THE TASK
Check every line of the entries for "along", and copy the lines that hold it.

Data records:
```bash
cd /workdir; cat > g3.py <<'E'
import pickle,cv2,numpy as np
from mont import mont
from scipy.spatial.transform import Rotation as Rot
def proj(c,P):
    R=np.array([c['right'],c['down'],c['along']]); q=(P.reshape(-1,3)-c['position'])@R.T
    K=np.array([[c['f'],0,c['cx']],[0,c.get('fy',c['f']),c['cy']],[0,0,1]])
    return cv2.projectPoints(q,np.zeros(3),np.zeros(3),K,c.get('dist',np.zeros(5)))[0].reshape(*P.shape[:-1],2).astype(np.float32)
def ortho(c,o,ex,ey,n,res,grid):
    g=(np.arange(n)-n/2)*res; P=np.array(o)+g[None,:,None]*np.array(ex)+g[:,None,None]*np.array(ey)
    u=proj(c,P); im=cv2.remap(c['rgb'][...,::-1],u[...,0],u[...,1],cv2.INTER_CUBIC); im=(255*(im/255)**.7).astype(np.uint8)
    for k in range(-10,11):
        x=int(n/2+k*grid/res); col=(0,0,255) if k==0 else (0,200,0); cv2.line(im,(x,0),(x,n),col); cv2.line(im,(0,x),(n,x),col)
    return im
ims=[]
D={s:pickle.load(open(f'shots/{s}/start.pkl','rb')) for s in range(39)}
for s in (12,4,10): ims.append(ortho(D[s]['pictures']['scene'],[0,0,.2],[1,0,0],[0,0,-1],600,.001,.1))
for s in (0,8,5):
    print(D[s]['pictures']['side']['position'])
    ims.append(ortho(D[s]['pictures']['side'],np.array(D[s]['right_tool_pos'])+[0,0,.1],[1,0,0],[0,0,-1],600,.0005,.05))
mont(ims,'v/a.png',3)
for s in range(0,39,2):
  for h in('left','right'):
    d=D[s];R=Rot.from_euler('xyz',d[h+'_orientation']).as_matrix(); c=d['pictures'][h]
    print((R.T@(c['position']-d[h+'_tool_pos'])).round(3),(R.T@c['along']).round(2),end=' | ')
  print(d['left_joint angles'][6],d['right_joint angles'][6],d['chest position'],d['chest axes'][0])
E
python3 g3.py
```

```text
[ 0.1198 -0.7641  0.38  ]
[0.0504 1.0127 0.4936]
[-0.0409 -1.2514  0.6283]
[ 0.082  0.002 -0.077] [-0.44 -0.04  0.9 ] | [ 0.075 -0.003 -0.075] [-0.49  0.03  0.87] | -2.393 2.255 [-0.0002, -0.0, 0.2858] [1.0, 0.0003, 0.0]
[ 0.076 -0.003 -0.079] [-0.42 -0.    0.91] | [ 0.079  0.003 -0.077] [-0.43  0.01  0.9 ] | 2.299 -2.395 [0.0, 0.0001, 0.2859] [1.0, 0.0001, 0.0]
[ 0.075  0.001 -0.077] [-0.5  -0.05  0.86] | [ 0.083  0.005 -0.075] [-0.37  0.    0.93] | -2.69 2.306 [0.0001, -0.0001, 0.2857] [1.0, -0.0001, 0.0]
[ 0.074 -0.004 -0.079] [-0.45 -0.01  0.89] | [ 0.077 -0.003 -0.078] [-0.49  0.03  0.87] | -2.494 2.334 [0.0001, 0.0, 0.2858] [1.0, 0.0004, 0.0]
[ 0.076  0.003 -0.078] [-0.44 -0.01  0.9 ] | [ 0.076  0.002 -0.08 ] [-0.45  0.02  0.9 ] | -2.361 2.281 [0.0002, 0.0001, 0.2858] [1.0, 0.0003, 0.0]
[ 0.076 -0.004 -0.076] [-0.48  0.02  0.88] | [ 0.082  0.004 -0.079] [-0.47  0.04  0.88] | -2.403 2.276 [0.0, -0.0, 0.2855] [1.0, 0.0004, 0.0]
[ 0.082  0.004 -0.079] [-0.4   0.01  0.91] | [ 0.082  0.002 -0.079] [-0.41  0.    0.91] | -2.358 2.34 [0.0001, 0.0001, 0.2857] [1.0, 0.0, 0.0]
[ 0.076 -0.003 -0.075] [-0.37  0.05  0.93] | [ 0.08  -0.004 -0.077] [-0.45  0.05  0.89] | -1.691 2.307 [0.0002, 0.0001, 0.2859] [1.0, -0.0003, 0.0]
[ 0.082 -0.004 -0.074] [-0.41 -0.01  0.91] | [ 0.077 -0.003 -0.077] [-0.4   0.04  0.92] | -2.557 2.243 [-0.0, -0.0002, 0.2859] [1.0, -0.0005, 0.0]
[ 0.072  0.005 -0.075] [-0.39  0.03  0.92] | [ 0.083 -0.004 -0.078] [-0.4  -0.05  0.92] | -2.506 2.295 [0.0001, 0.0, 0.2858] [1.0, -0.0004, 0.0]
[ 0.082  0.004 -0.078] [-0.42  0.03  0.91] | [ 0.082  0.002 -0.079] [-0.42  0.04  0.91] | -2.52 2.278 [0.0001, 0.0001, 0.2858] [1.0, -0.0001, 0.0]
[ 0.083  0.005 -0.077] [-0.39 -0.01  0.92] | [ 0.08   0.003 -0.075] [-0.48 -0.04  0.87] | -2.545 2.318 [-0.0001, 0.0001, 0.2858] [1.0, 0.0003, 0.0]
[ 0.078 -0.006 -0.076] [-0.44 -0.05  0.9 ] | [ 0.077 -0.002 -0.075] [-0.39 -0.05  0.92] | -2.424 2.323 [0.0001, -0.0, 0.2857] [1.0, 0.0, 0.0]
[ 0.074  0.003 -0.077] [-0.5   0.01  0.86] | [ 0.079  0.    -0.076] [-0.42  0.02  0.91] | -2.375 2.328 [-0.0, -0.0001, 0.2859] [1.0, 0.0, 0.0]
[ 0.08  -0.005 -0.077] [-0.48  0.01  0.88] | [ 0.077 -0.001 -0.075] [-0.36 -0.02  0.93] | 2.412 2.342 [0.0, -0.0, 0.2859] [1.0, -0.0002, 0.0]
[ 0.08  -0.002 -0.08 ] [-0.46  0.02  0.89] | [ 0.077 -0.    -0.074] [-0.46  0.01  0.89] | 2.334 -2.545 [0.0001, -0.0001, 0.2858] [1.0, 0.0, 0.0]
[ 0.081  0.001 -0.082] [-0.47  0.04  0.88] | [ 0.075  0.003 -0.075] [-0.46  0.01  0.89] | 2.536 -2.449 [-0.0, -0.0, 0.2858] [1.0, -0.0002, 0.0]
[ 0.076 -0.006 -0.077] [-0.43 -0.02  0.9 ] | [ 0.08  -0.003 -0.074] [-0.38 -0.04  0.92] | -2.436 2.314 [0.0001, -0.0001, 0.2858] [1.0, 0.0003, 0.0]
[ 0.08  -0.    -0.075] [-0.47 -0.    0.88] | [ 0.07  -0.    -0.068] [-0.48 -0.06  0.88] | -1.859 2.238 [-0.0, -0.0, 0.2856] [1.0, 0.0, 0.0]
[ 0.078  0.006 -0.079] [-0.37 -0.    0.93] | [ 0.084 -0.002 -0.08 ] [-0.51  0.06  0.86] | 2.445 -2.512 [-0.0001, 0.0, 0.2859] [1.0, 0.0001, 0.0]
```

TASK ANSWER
    R=np.array([c['right'],c['down'],c['along']]); q=(P.reshape(-1,3)-c['position'])@R.T
    print((R.T@(c['position']-d[h+'_tool_pos'])).round(3),(R.T@c['along']).round(2),end=' | ')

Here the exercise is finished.